June 11

Employees And Experts Warn Of The Dangers Of AI

AI, Web3

An open letter signed by more than a dozen current and former employees warns of the dangers of AI and implores the government and companies to do something about it. Titled "A Right To Warn About Advanced Artificial Intelligence," the letter features thirteen signatures from current and former employees of OpenAI, Google DeepMind, and Anthropic.

Six of signers chose to remain anonymous, and four of those still work at OpenAI. According to The Washington Post, the letter was also endorsed by Yoshuo Bengio and Geoffrey Hinton, often considered the "godfathers" of AI, as well as Stuart Russell, a renowned computer scientist.

The Dangers Of AI At The Forefront Of Open Letter

The letter, hosted on a new site dubbed "Right To Warn," isn't particularly long, but it's well-documented and comes with a list of four primary demands. The authors begin by saying, "we believe in the potential of AI technology to deliver unprecedented benefits to humanity."

But then it gets serious.

The letter details three main major risks of artificial intelligence. These include "further entrenchment of existing inequalities, manipulation and misinformation, [and] the loss of control of autonomous AI systems potentially resulting in human extinction."

We've already seen some of the dangers of AI outlined here playing out in social media and online retailers. However, the most drastic fear listed here — human extinction — likely refers not to where artificial intelligence is, but where several of these companies, including OpenAI, ultimately want to take the technology.

Beyond what we've already seen play out, from questionable ethics to employee exoduses to whirlwind board decisions, perhaps the most concerning thing about artificial intelligence is what companies may do in pursuit of advancing it. The authors of the letters argue that, because all of these companies are motivated by profits and lack government oversight, AI will only become more unsafe without stringent protocols. 

They propose four main agreements that will help company employees, well, protect humanity. 

The Four Agreements

The letter's authors argue that company employees are currently the only safeguards against egregious missteps in AI advancements. As such, they ask that all companies developing technology adopt these four agreements to help employees curb the dangers of AI.

  1. That the company will not enter into or enforce any agreement that prohibits “disparagement” or criticism of the company for risk-related concerns, nor retaliate for risk-related criticism by hindering any vested economic benefit;
  2. That the company will facilitate a verifiably anonymous process for current and former employees to raise risk-related concerns to the company’s board, to regulators, and to an appropriate independent organization with relevant expertise;
  3. That the company will support a culture of open criticism and allow its current and former employees to raise risk-related concerns about its technologies to the public, to the company’s board, to regulators, or to an appropriate independent organization with relevant expertise, so long as trade secrets and other intellectual property interests are appropriately protected;
  4. That the company will not retaliate against current and former employees who publicly share risk-related confidential information after other processes have failed. We accept that any effort to report risk-related concerns should avoid releasing confidential information unnecessarily. Therefore, once an adequate process for anonymously raising concerns to the company’s board, to regulators, and to an appropriate independent organization with relevant expertise exists, we accept that concerns should be raised through such a process initially. However, as long as such a process does not exist, current and former employees should retain their freedom to report their concerns to the public.

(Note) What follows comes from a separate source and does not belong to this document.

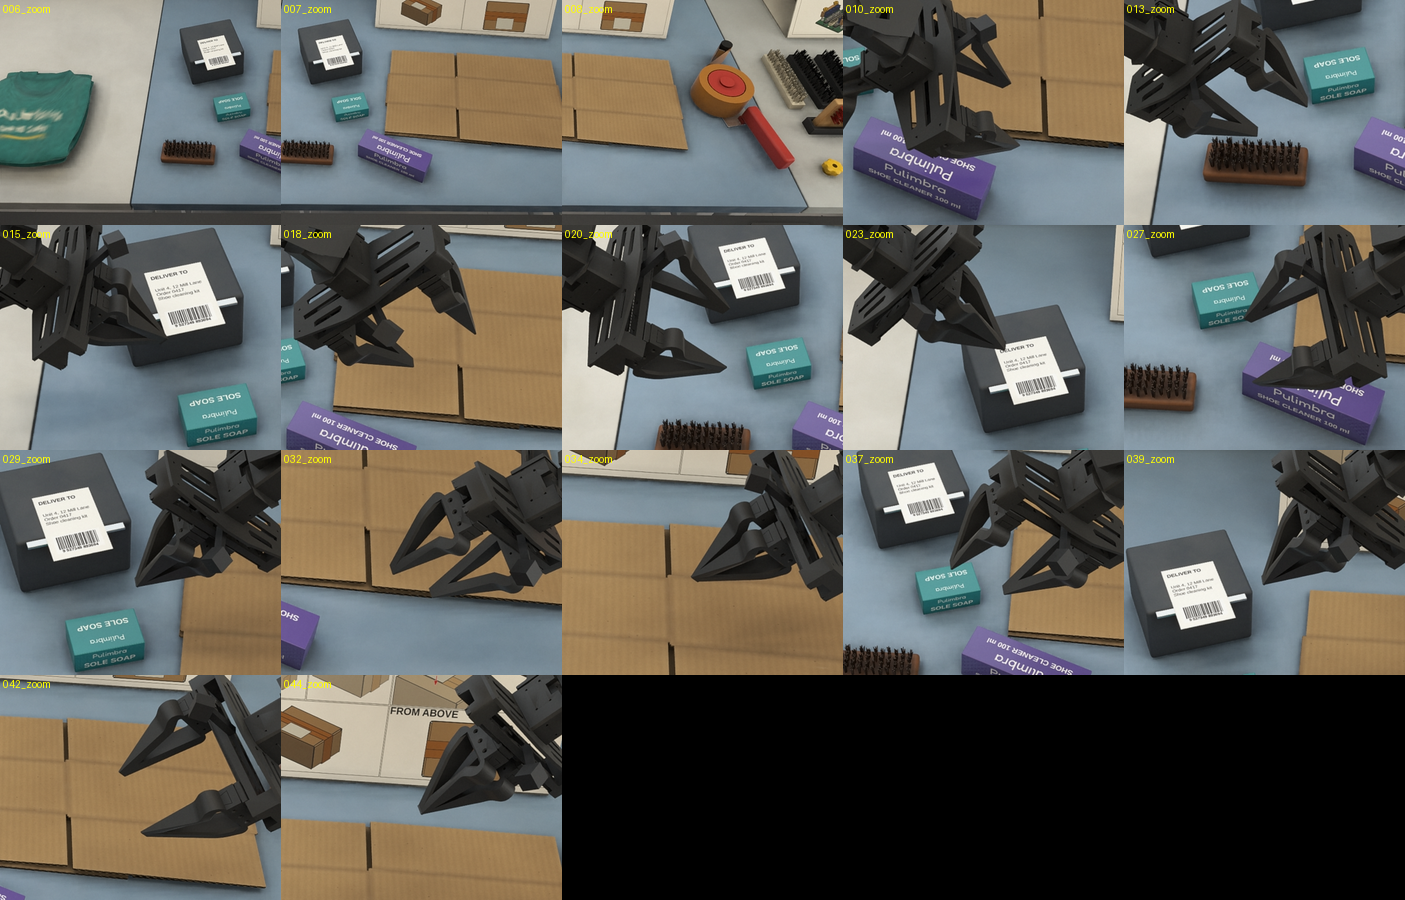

Basically, these employees want to make sure that other employees have an opportunity to bring forward serious concerns without threats of retaliation. It sounds a little dystopian, but it's a very real concern, especially at OpenAI

What It Means For The Future Of AI

The letter, dated June 4th, 2024, came less than one week before Apple announced its own form of AI, dubbed "Apple Intelligence." In its announcement, the company notably went in on making sure Apple's version of the technology would be safe and not trained on other peoples' data — only your own. In a way, they basically just want to make personal assistants better. 

But the company also announced that OpenAI's ChatGPT would be integrated into some Siri responses, following similar agreements with companies like Microsoft. If anything, it just means that now the biggest player in the tech hardware space is seemingly "all-in" on AI, the dangers of AI certainly aren't going anywhere. 

But the more noise experts make, the more likely we are to see serious concern and interest from parties that can create regulations and guardrails to make sure AI doesn't become a thing of dystopian action movies. A Pew Research poll revealed that 52 percent of people are more concerned than excited about AI, with only 10 percent of respondents saying they're more excited than concerned. 

A combination of both insider distress and public concern should, in theory, fast-track protections against overly ambitious tech companies with a "shoot first and ask questions later" attitude towards developing the technology. But slow developments so far, at least in the U.S., have made it clear that there's no silver bullet to protect against the potential dangers of AI.